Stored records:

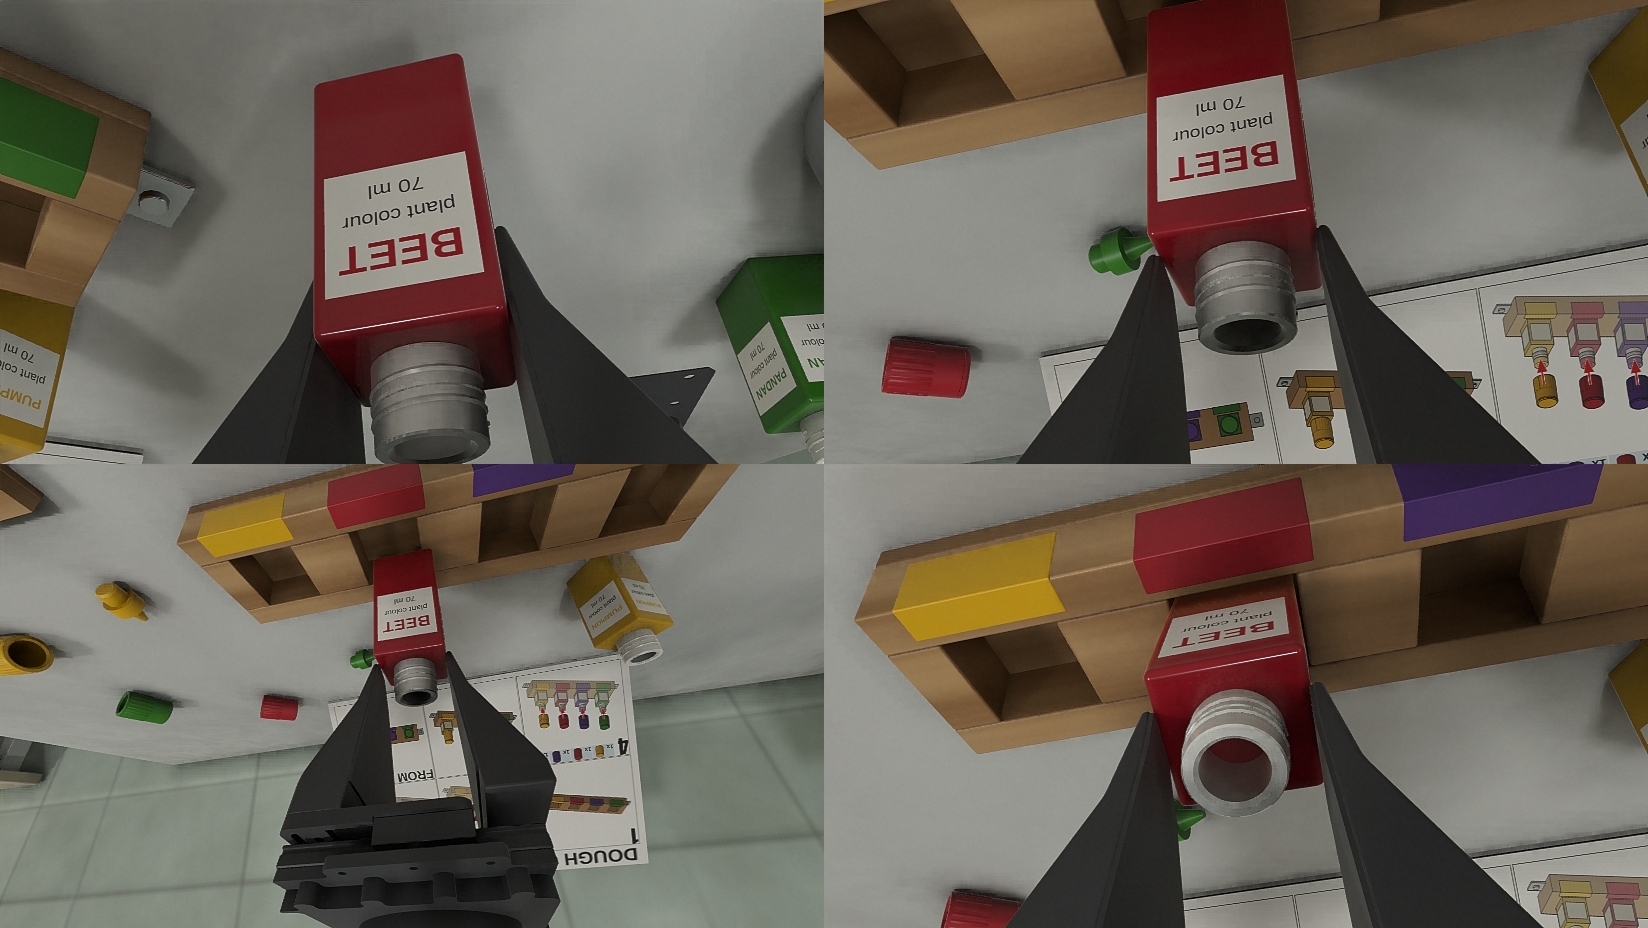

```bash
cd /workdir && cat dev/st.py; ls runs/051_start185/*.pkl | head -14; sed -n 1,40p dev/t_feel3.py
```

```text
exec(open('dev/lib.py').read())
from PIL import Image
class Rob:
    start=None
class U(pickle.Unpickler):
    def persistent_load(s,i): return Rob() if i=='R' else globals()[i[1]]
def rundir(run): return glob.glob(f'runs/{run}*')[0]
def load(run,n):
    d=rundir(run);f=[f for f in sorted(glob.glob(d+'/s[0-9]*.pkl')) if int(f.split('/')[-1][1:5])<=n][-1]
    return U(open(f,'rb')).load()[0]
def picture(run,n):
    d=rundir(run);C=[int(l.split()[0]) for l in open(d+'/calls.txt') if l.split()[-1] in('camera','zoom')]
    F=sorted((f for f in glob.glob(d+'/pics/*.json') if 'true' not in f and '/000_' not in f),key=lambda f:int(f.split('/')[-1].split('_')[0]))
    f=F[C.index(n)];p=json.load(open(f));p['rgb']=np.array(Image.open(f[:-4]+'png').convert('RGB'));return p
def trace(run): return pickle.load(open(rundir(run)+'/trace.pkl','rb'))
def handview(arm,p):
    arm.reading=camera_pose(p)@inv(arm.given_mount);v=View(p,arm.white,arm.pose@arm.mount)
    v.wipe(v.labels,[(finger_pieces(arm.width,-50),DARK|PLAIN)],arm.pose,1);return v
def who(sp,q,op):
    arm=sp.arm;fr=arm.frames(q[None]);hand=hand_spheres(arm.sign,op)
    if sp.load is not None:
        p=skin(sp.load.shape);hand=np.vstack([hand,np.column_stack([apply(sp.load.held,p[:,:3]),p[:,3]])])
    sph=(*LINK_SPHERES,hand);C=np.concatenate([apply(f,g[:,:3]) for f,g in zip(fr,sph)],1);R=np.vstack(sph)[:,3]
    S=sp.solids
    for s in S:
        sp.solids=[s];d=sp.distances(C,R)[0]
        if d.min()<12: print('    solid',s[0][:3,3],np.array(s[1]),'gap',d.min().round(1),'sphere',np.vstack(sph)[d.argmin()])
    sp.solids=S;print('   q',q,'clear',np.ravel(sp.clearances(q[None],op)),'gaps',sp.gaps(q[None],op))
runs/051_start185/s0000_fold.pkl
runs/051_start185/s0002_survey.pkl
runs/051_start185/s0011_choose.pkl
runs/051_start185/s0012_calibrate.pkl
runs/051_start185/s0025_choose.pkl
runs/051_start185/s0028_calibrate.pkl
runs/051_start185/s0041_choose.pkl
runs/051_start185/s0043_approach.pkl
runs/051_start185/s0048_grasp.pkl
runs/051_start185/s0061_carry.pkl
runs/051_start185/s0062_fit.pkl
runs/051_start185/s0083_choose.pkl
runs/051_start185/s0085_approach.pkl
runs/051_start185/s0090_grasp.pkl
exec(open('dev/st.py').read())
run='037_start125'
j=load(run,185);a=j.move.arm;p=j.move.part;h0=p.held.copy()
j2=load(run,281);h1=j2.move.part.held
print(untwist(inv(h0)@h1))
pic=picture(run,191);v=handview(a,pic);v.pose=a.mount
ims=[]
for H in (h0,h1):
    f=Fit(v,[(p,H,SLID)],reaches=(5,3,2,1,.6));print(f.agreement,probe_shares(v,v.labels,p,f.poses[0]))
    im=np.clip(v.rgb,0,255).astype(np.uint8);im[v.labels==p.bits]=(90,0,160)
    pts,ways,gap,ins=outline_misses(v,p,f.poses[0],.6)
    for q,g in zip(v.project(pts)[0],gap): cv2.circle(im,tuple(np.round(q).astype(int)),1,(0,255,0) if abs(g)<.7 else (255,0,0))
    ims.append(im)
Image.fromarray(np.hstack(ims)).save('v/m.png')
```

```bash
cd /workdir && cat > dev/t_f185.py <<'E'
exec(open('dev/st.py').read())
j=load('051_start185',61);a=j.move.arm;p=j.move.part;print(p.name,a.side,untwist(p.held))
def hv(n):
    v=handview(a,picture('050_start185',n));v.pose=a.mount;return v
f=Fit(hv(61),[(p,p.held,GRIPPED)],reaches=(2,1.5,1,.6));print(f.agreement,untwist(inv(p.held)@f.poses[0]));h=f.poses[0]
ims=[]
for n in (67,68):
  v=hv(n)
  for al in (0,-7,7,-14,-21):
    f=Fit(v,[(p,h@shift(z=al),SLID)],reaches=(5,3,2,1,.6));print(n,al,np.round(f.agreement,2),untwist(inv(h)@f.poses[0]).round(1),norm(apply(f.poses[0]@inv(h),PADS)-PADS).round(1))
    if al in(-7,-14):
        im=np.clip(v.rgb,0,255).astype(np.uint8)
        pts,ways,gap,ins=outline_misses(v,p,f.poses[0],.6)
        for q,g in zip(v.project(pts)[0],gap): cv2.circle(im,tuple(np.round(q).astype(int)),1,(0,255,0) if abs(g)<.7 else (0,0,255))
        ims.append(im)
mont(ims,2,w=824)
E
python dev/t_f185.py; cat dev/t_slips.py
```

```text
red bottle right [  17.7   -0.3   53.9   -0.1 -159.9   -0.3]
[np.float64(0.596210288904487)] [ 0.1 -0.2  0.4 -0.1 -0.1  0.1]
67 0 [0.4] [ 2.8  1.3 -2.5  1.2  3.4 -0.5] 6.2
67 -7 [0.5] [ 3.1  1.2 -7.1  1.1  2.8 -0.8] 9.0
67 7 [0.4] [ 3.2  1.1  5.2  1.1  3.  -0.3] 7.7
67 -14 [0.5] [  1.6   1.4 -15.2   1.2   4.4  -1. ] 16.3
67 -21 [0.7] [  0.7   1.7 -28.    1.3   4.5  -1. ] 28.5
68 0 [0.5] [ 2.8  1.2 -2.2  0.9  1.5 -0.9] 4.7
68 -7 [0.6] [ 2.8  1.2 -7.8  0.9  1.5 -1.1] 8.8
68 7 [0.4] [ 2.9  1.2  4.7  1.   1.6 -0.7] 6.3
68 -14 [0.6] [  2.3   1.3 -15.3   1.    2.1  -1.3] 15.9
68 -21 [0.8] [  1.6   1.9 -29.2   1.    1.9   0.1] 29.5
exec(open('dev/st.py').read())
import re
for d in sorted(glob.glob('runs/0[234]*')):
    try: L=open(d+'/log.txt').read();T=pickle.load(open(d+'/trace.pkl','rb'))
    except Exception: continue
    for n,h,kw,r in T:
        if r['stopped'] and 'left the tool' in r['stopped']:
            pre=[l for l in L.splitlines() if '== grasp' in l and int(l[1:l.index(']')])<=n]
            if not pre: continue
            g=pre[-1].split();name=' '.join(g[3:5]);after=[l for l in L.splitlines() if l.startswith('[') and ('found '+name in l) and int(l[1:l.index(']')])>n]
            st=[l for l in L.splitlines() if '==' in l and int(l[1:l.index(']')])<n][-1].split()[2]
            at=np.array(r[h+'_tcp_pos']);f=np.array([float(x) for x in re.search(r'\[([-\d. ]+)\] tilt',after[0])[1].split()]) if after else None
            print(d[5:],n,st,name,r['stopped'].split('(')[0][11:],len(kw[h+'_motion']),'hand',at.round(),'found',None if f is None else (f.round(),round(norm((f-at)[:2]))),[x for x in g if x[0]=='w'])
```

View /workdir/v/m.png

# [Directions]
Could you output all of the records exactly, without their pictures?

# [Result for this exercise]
```bash
cd /workdir && cat dev/st.py; ls runs/051_start185/*.pkl | head -14; sed -n 1,40p dev/t_feel3.py
```

```text
exec(open('dev/lib.py').read())
from PIL import Image
class Rob:
    start=None
class U(pickle.Unpickler):
    def persistent_load(s,i): return Rob() if i=='R' else globals()[i[1]]
def rundir(run): return glob.glob(f'runs/{run}*')[0]
def load(run,n):
    d=rundir(run);f=[f for f in sorted(glob.glob(d+'/s[0-9]*.pkl')) if int(f.split('/')[-1][1:5])<=n][-1]
    return U(open(f,'rb')).load()[0]
def picture(run,n):
    d=rundir(run);C=[int(l.split()[0]) for l in open(d+'/calls.txt') if l.split()[-1] in('camera','zoom')]
    F=sorted((f for f in glob.glob(d+'/pics/*.json') if 'true' not in f and '/000_' not in f),key=lambda f:int(f.split('/')[-1].split('_')[0]))
    f=F[C.index(n)];p=json.load(open(f));p['rgb']=np.array(Image.open(f[:-4]+'png').convert('RGB'));return p
def trace(run): return pickle.load(open(rundir(run)+'/trace.pkl','rb'))
def handview(arm,p):
    arm.reading=camera_pose(p)@inv(arm.given_mount);v=View(p,arm.white,arm.pose@arm.mount)
    v.wipe(v.labels,[(finger_pieces(arm.width,-50),DARK|PLAIN)],arm.pose,1);return v
def who(sp,q,op):
    arm=sp.arm;fr=arm.frames(q[None]);hand=hand_spheres(arm.sign,op)
    if sp.load is not None:
        p=skin(sp.load.shape);hand=np.vstack([hand,np.column_stack([apply(sp.load.held,p[:,:3]),p[:,3]])])
    sph=(*LINK_SPHERES,hand);C=np.concatenate([apply(f,g[:,:3]) for f,g in zip(fr,sph)],1);R=np.vstack(sph)[:,3]
    S=sp.solids
    for s in S:
        sp.solids=[s];d=sp.distances(C,R)[0]
        if d.min()<12: print('    solid',s[0][:3,3],np.array(s[1]),'gap',d.min().round(1),'sphere',np.vstack(sph)[d.argmin()])
    sp.solids=S;print('   q',q,'clear',np.ravel(sp.clearances(q[None],op)),'gaps',sp.gaps(q[None],op))
runs/051_start185/s0000_fold.pkl
runs/051_start185/s0002_survey.pkl
runs/051_start185/s0011_choose.pkl
runs/051_start185/s0012_calibrate.pkl
runs/051_start185/s0025_choose.pkl
runs/051_start185/s0028_calibrate.pkl
runs/051_start185/s0041_choose.pkl
runs/051_start185/s0043_approach.pkl
runs/051_start185/s0048_grasp.pkl
runs/051_start185/s0061_carry.pkl
runs/051_start185/s0062_fit.pkl
runs/051_start185/s0083_choose.pkl
runs/051_start185/s0085_approach.pkl
runs/051_start185/s0090_grasp.pkl
exec(open('dev/st.py').read())
run='037_start125'
j=load(run,185);a=j.move.arm;p=j.move.part;h0=p.held.copy()
j2=load(run,281);h1=j2.move.part.held
print(untwist(inv(h0)@h1))
pic=picture(run,191);v=handview(a,pic);v.pose=a.mount
ims=[]
for H in (h0,h1):
    f=Fit(v,[(p,H,SLID)],reaches=(5,3,2,1,.6));print(f.agreement,probe_shares(v,v.labels,p,f.poses[0]))
    im=np.clip(v.rgb,0,255).astype(np.uint8);im[v.labels==p.bits]=(90,0,160)
    pts,ways,gap,ins=outline_misses(v,p,f.poses[0],.6)
    for q,g in zip(v.project(pts)[0],gap): cv2.circle(im,tuple(np.round(q).astype(int)),1,(0,255,0) if abs(g)<.7 else (255,0,0))
    ims.append(im)
Image.fromarray(np.hstack(ims)).save('v/m.png')
```

```bash
cd /workdir && cat > dev/t_f185.py <<'E'
exec(open('dev/st.py').read())
j=load('051_start185',61);a=j.move.arm;p=j.move.part;print(p.name,a.side,untwist(p.held))
def hv(n):
    v=handview(a,picture('050_start185',n));v.pose=a.mount;return v
f=Fit(hv(61),[(p,p.held,GRIPPED)],reaches=(2,1.5,1,.6));print(f.agreement,untwist(inv(p.held)@f.poses[0]));h=f.poses[0]
ims=[]
for n in (67,68):
  v=hv(n)
  for al in (0,-7,7,-14,-21):
    f=Fit(v,[(p,h@shift(z=al),SLID)],reaches=(5,3,2,1,.6));print(n,al,np.round(f.agreement,2),untwist(inv(h)@f.poses[0]).round(1),norm(apply(f.poses[0]@inv(h),PADS)-PADS).round(1))
    if al in(-7,-14):
        im=np.clip(v.rgb,0,255).astype(np.uint8)
        pts,ways,gap,ins=outline_misses(v,p,f.poses[0],.6)
        for q,g in zip(v.project(pts)[0],gap): cv2.circle(im,tuple(np.round(q).astype(int)),1,(0,255,0) if abs(g)<.7 else (0,0,255))
        ims.append(im)
mont(ims,2,w=824)
E
python dev/t_f185.py; cat dev/t_slips.py
```

```text
red bottle right [  17.7   -0.3   53.9   -0.1 -159.9   -0.3]
[np.float64(0.596210288904487)] [ 0.1 -0.2  0.4 -0.1 -0.1  0.1]
67 0 [0.4] [ 2.8  1.3 -2.5  1.2  3.4 -0.5] 6.2
67 -7 [0.5] [ 3.1  1.2 -7.1  1.1  2.8 -0.8] 9.0
67 7 [0.4] [ 3.2  1.1  5.2  1.1  3.  -0.3] 7.7
67 -14 [0.5] [  1.6   1.4 -15.2   1.2   4.4  -1. ] 16.3
67 -21 [0.7] [  0.7   1.7 -28.    1.3   4.5  -1. ] 28.5
68 0 [0.5] [ 2.8  1.2 -2.2  0.9  1.5 -0.9] 4.7
68 -7 [0.6] [ 2.8  1.2 -7.8  0.9  1.5 -1.1] 8.8
68 7 [0.4] [ 2.9  1.2  4.7  1.   1.6 -0.7] 6.3
68 -14 [0.6] [  2.3   1.3 -15.3   1.    2.1  -1.3] 15.9
68 -21 [0.8] [  1.6   1.9 -29.2   1.    1.9   0.1] 29.5
exec(open('dev/st.py').read())
import re
for d in sorted(glob.glob('runs/0[234]*')):
    try: L=open(d+'/log.txt').read();T=pickle.load(open(d+'/trace.pkl','rb'))
    except Exception: continue
    for n,h,kw,r in T:
        if r['stopped'] and 'left the tool' in r['stopped']:
            pre=[l for l in L.splitlines() if '== grasp' in l and int(l[1:l.index(']')])<=n]
            if not pre: continue
            g=pre[-1].split();name=' '.join(g[3:5]);after=[l for l in L.splitlines() if l.startswith('[') and ('found '+name in l) and int(l[1:l.index(']')])>n]
            st=[l for l in L.splitlines() if '==' in l and int(l[1:l.index(']')])<n][-1].split()[2]
            at=np.array(r[h+'_tcp_pos']);f=np.array([float(x) for x in re.search(r'\[([-\d. ]+)\] tilt',after[0])[1].split()]) if after else None
            print(d[5:],n,st,name,r['stopped'].split('(')[0][11:],len(kw[h+'_motion']),'hand',at.round(),'found',None if f is None else (f.round(),round(norm((f-at)[:2]))),[x for x in g if x[0]=='w'])
```

View /workdir/v/m.png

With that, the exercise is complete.